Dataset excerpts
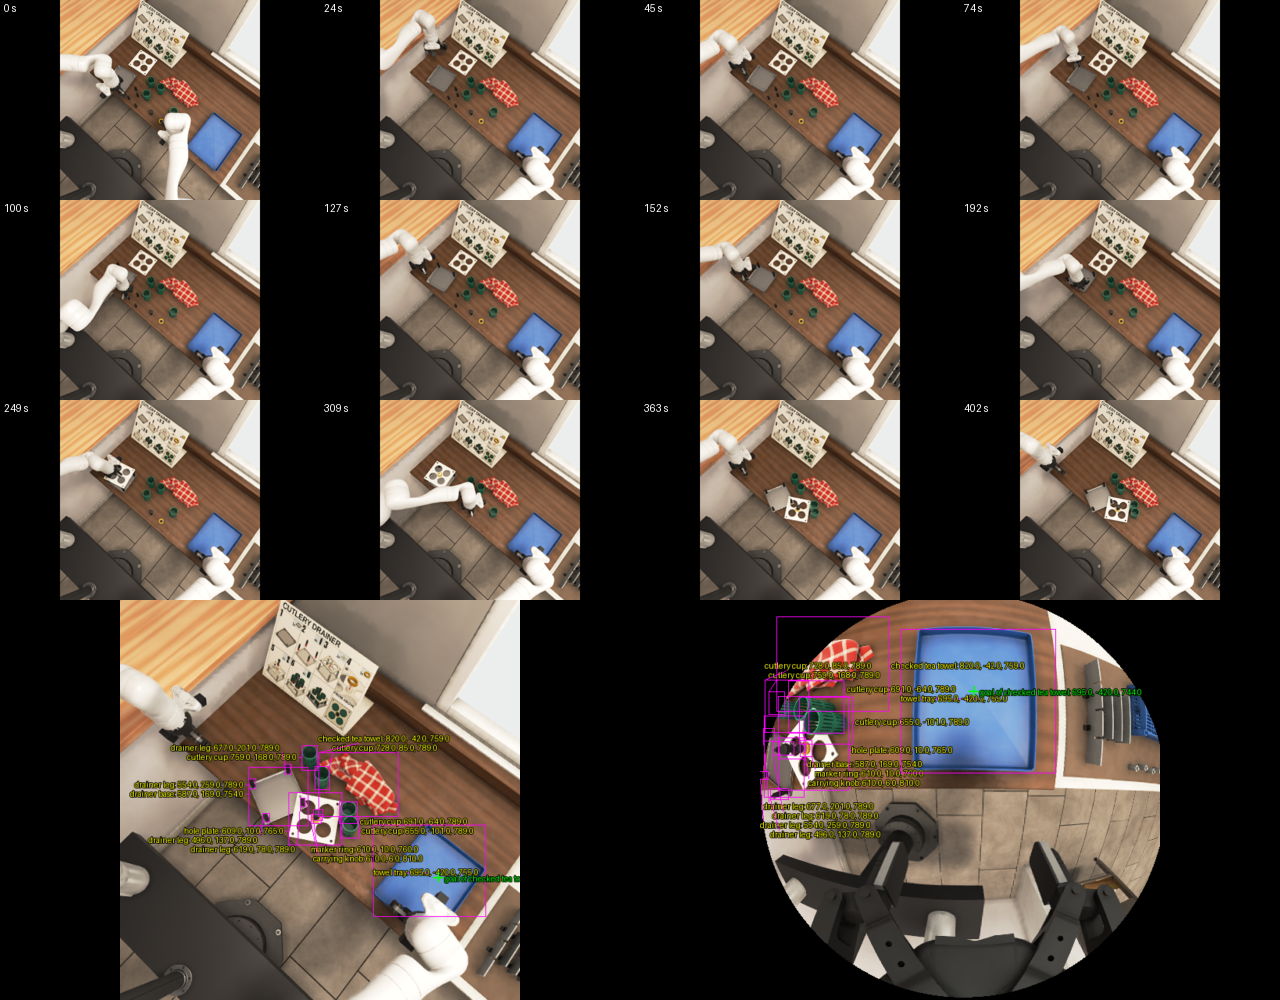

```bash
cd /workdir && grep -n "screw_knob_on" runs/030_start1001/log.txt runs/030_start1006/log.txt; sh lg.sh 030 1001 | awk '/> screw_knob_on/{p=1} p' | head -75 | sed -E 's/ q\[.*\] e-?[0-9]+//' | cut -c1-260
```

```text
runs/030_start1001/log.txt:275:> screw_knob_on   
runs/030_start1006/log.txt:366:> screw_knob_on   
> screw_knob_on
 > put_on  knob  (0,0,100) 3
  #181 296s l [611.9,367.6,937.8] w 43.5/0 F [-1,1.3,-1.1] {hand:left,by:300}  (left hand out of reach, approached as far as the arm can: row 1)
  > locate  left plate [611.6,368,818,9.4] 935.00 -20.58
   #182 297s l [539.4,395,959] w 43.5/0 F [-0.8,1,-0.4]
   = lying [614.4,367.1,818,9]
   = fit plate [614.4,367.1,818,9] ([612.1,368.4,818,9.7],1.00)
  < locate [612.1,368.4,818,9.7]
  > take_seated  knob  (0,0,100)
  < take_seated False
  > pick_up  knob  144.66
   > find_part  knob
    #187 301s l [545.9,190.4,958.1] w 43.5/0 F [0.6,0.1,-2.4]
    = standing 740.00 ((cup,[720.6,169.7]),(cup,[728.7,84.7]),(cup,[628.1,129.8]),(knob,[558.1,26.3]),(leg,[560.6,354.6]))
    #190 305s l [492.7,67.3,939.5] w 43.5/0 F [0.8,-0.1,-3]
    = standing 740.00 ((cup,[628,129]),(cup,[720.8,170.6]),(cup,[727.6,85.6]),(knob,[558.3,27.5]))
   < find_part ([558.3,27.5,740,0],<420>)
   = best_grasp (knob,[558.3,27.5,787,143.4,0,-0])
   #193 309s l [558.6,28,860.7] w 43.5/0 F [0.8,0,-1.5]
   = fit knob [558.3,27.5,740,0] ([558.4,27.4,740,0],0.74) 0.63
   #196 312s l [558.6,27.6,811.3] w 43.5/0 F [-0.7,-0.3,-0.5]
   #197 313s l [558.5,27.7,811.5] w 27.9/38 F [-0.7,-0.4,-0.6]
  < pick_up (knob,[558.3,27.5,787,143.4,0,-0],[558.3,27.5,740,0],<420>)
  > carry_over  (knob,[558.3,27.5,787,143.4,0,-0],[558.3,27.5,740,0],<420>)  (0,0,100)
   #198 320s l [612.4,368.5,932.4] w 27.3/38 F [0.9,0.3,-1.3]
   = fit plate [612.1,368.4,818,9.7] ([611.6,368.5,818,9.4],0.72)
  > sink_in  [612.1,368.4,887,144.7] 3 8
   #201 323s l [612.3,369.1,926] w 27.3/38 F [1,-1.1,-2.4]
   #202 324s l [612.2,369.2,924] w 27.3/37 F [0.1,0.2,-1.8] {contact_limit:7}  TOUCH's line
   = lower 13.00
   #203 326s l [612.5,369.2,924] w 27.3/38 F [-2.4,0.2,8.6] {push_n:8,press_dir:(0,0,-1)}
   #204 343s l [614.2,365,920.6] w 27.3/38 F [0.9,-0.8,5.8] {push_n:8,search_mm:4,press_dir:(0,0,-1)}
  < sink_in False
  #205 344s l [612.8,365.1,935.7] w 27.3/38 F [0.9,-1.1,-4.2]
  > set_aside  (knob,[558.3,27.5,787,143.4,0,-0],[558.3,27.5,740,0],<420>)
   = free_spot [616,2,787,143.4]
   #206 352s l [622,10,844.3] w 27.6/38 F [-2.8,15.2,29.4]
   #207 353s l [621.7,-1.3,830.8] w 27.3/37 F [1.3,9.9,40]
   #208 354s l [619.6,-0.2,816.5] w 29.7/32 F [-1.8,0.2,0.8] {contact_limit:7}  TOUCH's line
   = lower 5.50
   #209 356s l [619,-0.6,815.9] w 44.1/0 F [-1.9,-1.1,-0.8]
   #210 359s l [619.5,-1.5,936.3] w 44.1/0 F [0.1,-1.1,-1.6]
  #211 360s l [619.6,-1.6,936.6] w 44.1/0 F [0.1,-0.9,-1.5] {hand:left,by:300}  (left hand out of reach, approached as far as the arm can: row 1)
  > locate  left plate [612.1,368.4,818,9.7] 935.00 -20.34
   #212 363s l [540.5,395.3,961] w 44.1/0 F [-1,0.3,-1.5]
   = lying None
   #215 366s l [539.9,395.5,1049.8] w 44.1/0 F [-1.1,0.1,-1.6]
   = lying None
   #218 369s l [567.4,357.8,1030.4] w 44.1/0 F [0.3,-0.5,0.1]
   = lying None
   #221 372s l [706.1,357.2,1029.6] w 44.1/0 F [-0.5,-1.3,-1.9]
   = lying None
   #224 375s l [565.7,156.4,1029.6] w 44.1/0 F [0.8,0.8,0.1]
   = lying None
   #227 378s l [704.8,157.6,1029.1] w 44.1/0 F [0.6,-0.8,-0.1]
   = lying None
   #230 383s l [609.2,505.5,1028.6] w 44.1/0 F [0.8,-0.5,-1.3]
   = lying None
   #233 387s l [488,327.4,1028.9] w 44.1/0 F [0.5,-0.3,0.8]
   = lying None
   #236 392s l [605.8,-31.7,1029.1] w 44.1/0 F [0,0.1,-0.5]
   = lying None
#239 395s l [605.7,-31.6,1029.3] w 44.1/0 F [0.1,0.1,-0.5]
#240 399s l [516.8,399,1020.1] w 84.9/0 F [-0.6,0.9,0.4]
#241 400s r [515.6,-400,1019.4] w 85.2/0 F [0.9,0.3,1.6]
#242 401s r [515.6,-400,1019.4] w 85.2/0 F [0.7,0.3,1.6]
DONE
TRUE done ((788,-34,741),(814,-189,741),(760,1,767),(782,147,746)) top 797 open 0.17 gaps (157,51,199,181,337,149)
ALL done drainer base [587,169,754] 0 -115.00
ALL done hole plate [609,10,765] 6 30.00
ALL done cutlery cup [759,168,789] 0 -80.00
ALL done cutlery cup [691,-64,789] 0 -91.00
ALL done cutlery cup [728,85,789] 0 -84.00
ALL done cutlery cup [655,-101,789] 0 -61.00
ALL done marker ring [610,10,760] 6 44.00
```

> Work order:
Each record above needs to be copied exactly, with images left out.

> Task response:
```bash
cd /workdir && grep -n "screw_knob_on" runs/030_start1001/log.txt runs/030_start1006/log.txt; sh lg.sh 030 1001 | awk '/> screw_knob_on/{p=1} p' | head -75 | sed -E 's/ q\[.*\] e-?[0-9]+//' | cut -c1-260
```

```text
runs/030_start1001/log.txt:275:> screw_knob_on   
runs/030_start1006/log.txt:366:> screw_knob_on   
> screw_knob_on
 > put_on  knob  (0,0,100) 3
  #181 296s l [611.9,367.6,937.8] w 43.5/0 F [-1,1.3,-1.1] {hand:left,by:300}  (left hand out of reach, approached as far as the arm can: row 1)
  > locate  left plate [611.6,368,818,9.4] 935.00 -20.58
   #182 297s l [539.4,395,959] w 43.5/0 F [-0.8,1,-0.4]
   = lying [614.4,367.1,818,9]
   = fit plate [614.4,367.1,818,9] ([612.1,368.4,818,9.7],1.00)
  < locate [612.1,368.4,818,9.7]
  > take_seated  knob  (0,0,100)
  < take_seated False
  > pick_up  knob  144.66
   > find_part  knob
    #187 301s l [545.9,190.4,958.1] w 43.5/0 F [0.6,0.1,-2.4]
    = standing 740.00 ((cup,[720.6,169.7]),(cup,[728.7,84.7]),(cup,[628.1,129.8]),(knob,[558.1,26.3]),(leg,[560.6,354.6]))
    #190 305s l [492.7,67.3,939.5] w 43.5/0 F [0.8,-0.1,-3]
    = standing 740.00 ((cup,[628,129]),(cup,[720.8,170.6]),(cup,[727.6,85.6]),(knob,[558.3,27.5]))
   < find_part ([558.3,27.5,740,0],<420>)
   = best_grasp (knob,[558.3,27.5,787,143.4,0,-0])
   #193 309s l [558.6,28,860.7] w 43.5/0 F [0.8,0,-1.5]
   = fit knob [558.3,27.5,740,0] ([558.4,27.4,740,0],0.74) 0.63
   #196 312s l [558.6,27.6,811.3] w 43.5/0 F [-0.7,-0.3,-0.5]
   #197 313s l [558.5,27.7,811.5] w 27.9/38 F [-0.7,-0.4,-0.6]
  < pick_up (knob,[558.3,27.5,787,143.4,0,-0],[558.3,27.5,740,0],<420>)
  > carry_over  (knob,[558.3,27.5,787,143.4,0,-0],[558.3,27.5,740,0],<420>)  (0,0,100)
   #198 320s l [612.4,368.5,932.4] w 27.3/38 F [0.9,0.3,-1.3]
   = fit plate [612.1,368.4,818,9.7] ([611.6,368.5,818,9.4],0.72)
  > sink_in  [612.1,368.4,887,144.7] 3 8
   #201 323s l [612.3,369.1,926] w 27.3/38 F [1,-1.1,-2.4]
   #202 324s l [612.2,369.2,924] w 27.3/37 F [0.1,0.2,-1.8] {contact_limit:7}  TOUCH's line
   = lower 13.00
   #203 326s l [612.5,369.2,924] w 27.3/38 F [-2.4,0.2,8.6] {push_n:8,press_dir:(0,0,-1)}
   #204 343s l [614.2,365,920.6] w 27.3/38 F [0.9,-0.8,5.8] {push_n:8,search_mm:4,press_dir:(0,0,-1)}
  < sink_in False
  #205 344s l [612.8,365.1,935.7] w 27.3/38 F [0.9,-1.1,-4.2]
  > set_aside  (knob,[558.3,27.5,787,143.4,0,-0],[558.3,27.5,740,0],<420>)
   = free_spot [616,2,787,143.4]
   #206 352s l [622,10,844.3] w 27.6/38 F [-2.8,15.2,29.4]
   #207 353s l [621.7,-1.3,830.8] w 27.3/37 F [1.3,9.9,40]
   #208 354s l [619.6,-0.2,816.5] w 29.7/32 F [-1.8,0.2,0.8] {contact_limit:7}  TOUCH's line
   = lower 5.50
   #209 356s l [619,-0.6,815.9] w 44.1/0 F [-1.9,-1.1,-0.8]
   #210 359s l [619.5,-1.5,936.3] w 44.1/0 F [0.1,-1.1,-1.6]
  #211 360s l [619.6,-1.6,936.6] w 44.1/0 F [0.1,-0.9,-1.5] {hand:left,by:300}  (left hand out of reach, approached as far as the arm can: row 1)
  > locate  left plate [612.1,368.4,818,9.7] 935.00 -20.34
   #212 363s l [540.5,395.3,961] w 44.1/0 F [-1,0.3,-1.5]
   = lying None
   #215 366s l [539.9,395.5,1049.8] w 44.1/0 F [-1.1,0.1,-1.6]
   = lying None
   #218 369s l [567.4,357.8,1030.4] w 44.1/0 F [0.3,-0.5,0.1]
   = lying None
   #221 372s l [706.1,357.2,1029.6] w 44.1/0 F [-0.5,-1.3,-1.9]
   = lying None
   #224 375s l [565.7,156.4,1029.6] w 44.1/0 F [0.8,0.8,0.1]
   = lying None
   #227 378s l [704.8,157.6,1029.1] w 44.1/0 F [0.6,-0.8,-0.1]
   = lying None
   #230 383s l [609.2,505.5,1028.6] w 44.1/0 F [0.8,-0.5,-1.3]
   = lying None
   #233 387s l [488,327.4,1028.9] w 44.1/0 F [0.5,-0.3,0.8]
   = lying None
   #236 392s l [605.8,-31.7,1029.1] w 44.1/0 F [0,0.1,-0.5]
   = lying None
#239 395s l [605.7,-31.6,1029.3] w 44.1/0 F [0.1,0.1,-0.5]
#240 399s l [516.8,399,1020.1] w 84.9/0 F [-0.6,0.9,0.4]
#241 400s r [515.6,-400,1019.4] w 85.2/0 F [0.9,0.3,1.6]
#242 401s r [515.6,-400,1019.4] w 85.2/0 F [0.7,0.3,1.6]
DONE
TRUE done ((788,-34,741),(814,-189,741),(760,1,767),(782,147,746)) top 797 open 0.17 gaps (157,51,199,181,337,149)
ALL done drainer base [587,169,754] 0 -115.00
ALL done hole plate [609,10,765] 6 30.00
ALL done cutlery cup [759,168,789] 0 -80.00
ALL done cutlery cup [691,-64,789] 0 -91.00
ALL done cutlery cup [728,85,789] 0 -84.00
ALL done cutlery cup [655,-101,789] 0 -61.00
ALL done marker ring [610,10,760] 6 44.00
```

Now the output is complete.